2016年04月14日

不倫と感染症予防

さっきYahoo!ニュースを見ていたら、『人間の一夫一婦制、理由は「真実の愛」でなく細菌』という記事があった。
人間の一夫一婦制は、社会集団全体に性感染症が広まるリスクがあったことに起因する、という研究結果が4月12日に発表されたらしい。

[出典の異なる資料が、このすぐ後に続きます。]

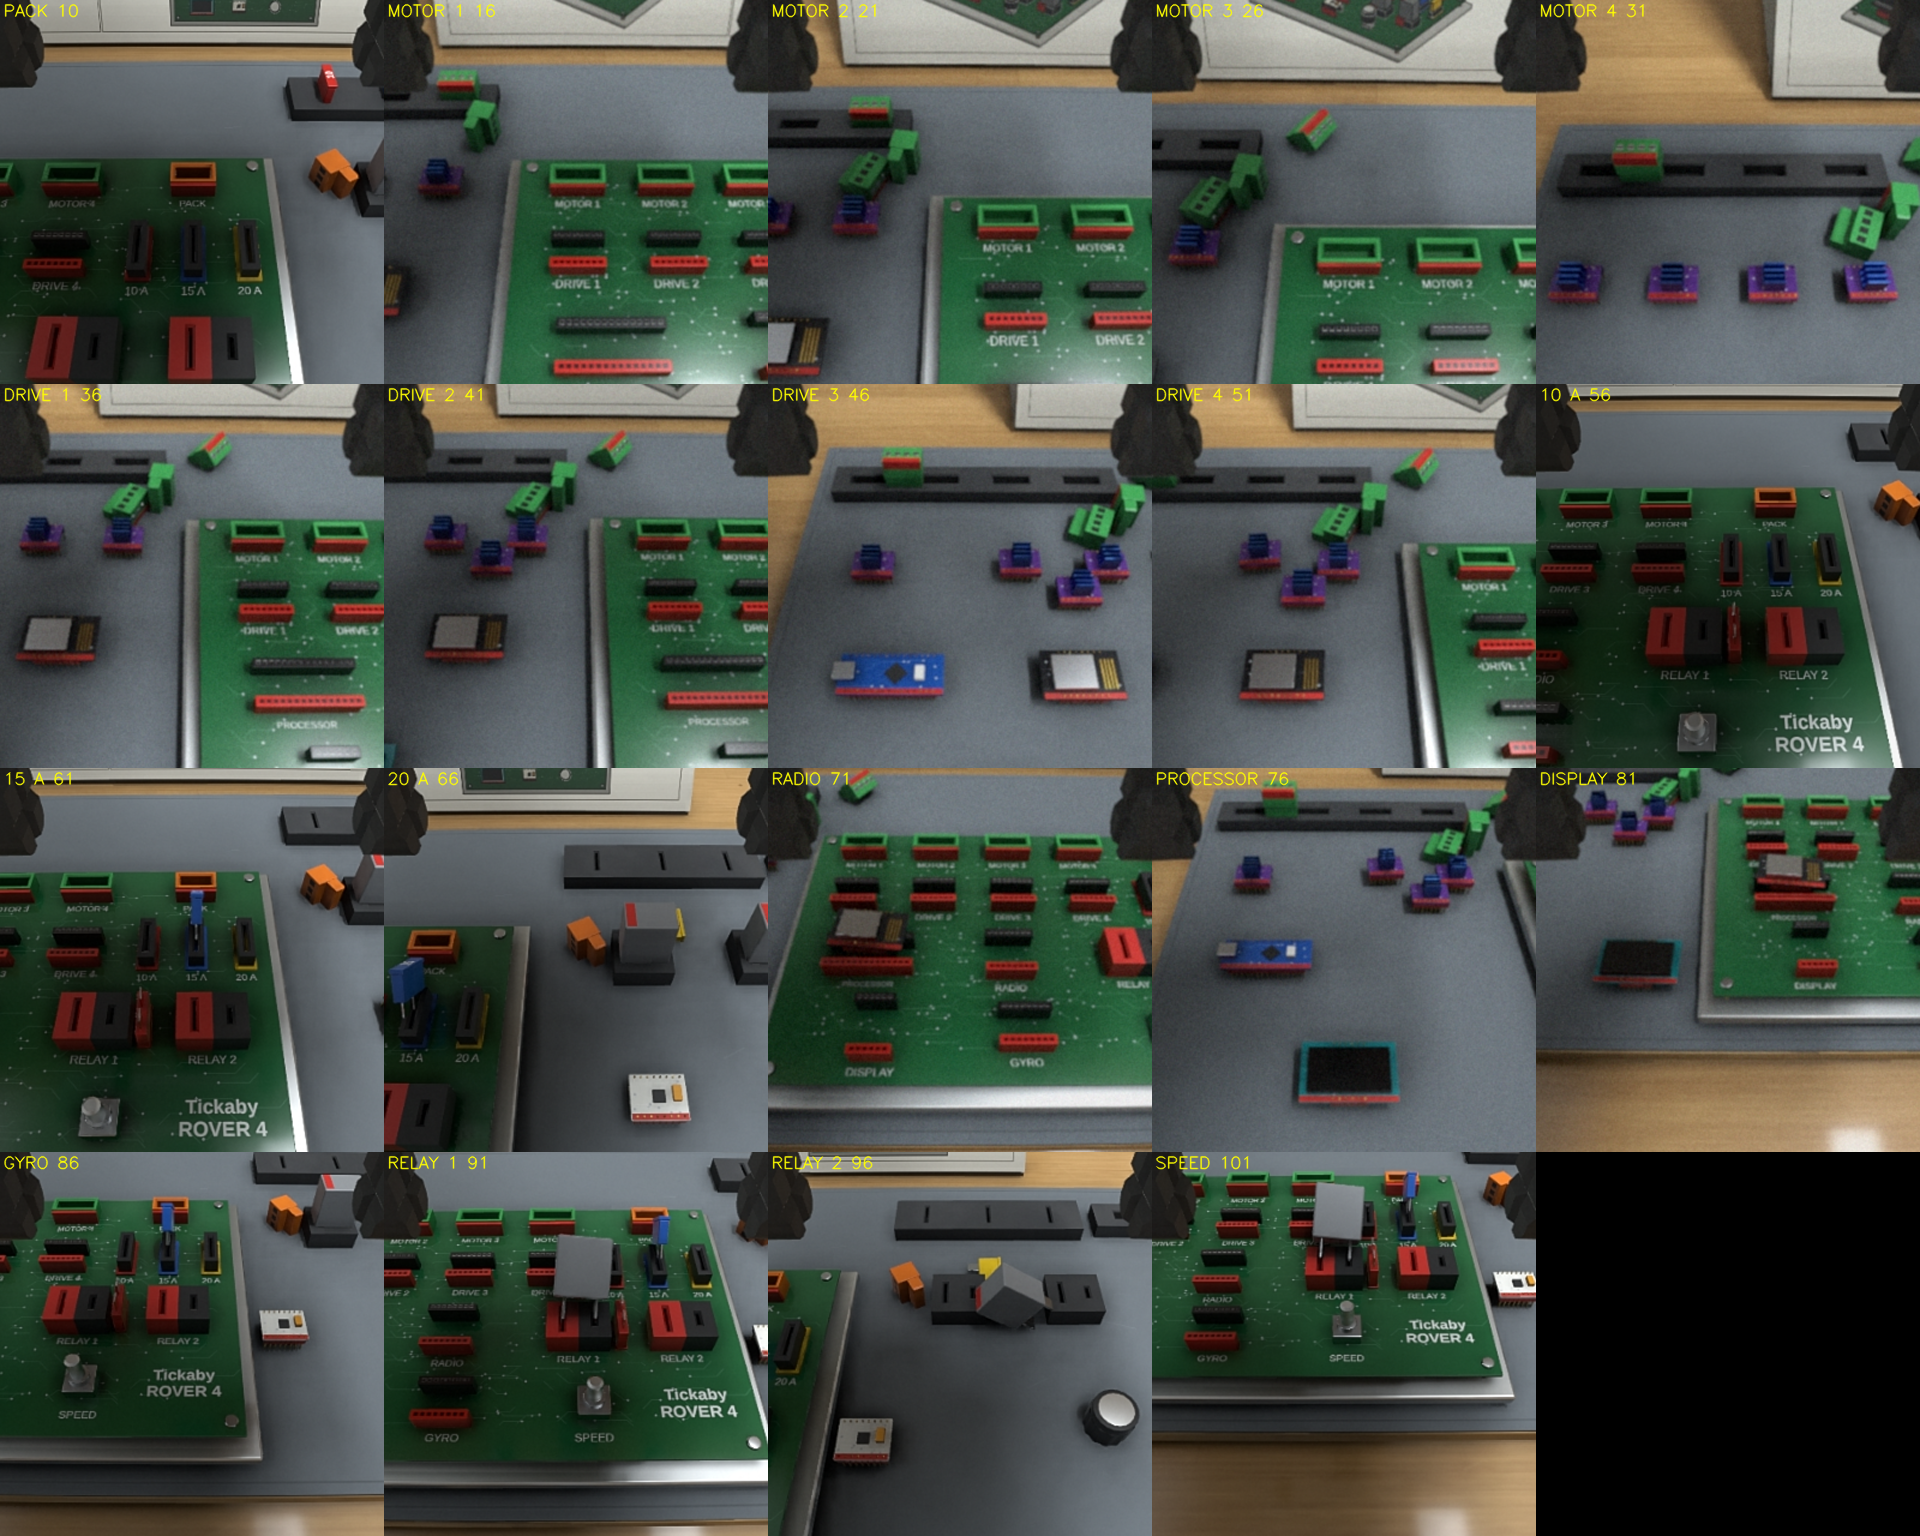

ここからはYahoo!の記事を見ながら、わたしの個人的想像をやや多目に混ぜた上でのお話である。
普通の動物は生涯特定の相手と添い遂げる一夫一婦制をとらない。
チンパンジーなんかでも、いろんな相手を取っ替え引っ替えする「乱婚」が普通。
あるいは、オットセイみたいに強いオスが多数のメスを囲う「一夫多妻」の形をとる。
一方で、ペンギンや鷲、狼やネズミの仲間、クモやサメの中のある種類など、動物の中の少数が生涯一夫一婦制もしくは繁殖期のみの一夫一婦制らしい。

いずれにせよ、遺伝情報の多様性を維持して環境変化への柔軟性を確保する観点からは、乱婚制にもそれなりの理がある。

しかし現在の日本社会では、生涯の連れ添いと決めた相手以外との関係は「不倫」と認定され、週刊文春やワイドショーで糾弾される。
「不倫」というからには、浮気は人の道に外れたゲドウなイケナイ行為なのであろうが、チンパンジー的視点では、相手を次々変えるのはごくごく普通のこと。

記事によると30人以下の社会集団では、一夫一婦でなくとも性感染症の拡大リスクは問題にならないらしい。
だから現在でも小さな集団の単位で作られる社会では一夫多妻制が残っているらしい。
それ以上の大きな集団では、一夫一婦制が感染症拡大防止に有効になる。

人類は、1万年くらい昔から本格的な農耕を開始し、そのころから社会集団の規模が大きくなったのだと思う。
研究結果に基づいて想像すると、このころから一夫一婦制が普及したものと考えられる。

また研究によると、特定の相手以外との「不倫」は、パートナーに対する裏切りという人間関係の問題、というよりも、社会全体の疫学的衛生維持に関する問題ということになる。

だから今後の不倫謝罪会見では、嫁への、あるいは旦那への裏切りを謝るというのではなくて、日本社会を性感染症リスクに晒してゴメンナサイ、と言うべきであろう。

Yahoo!の記事の最後の方には、「性感染症の問題が解決したとしても、将来的に結婚の形態が姿を消す、一夫多妻制が復活する、などと憶測するのは時期尚早」と書いてあるが、この部分の根拠はなんだか曖昧だと感じる。

この研究結果が本当かどうかまだ分からないが、男女の愛情とか、夫婦の契りなんていうものも、元を辿れば社会的なある種の制約が変形され、美化されたものだったと言えるのかもしれない。

いろんな意味で、愛ははかない、愛はまぼろし、だなあと思ったのでした。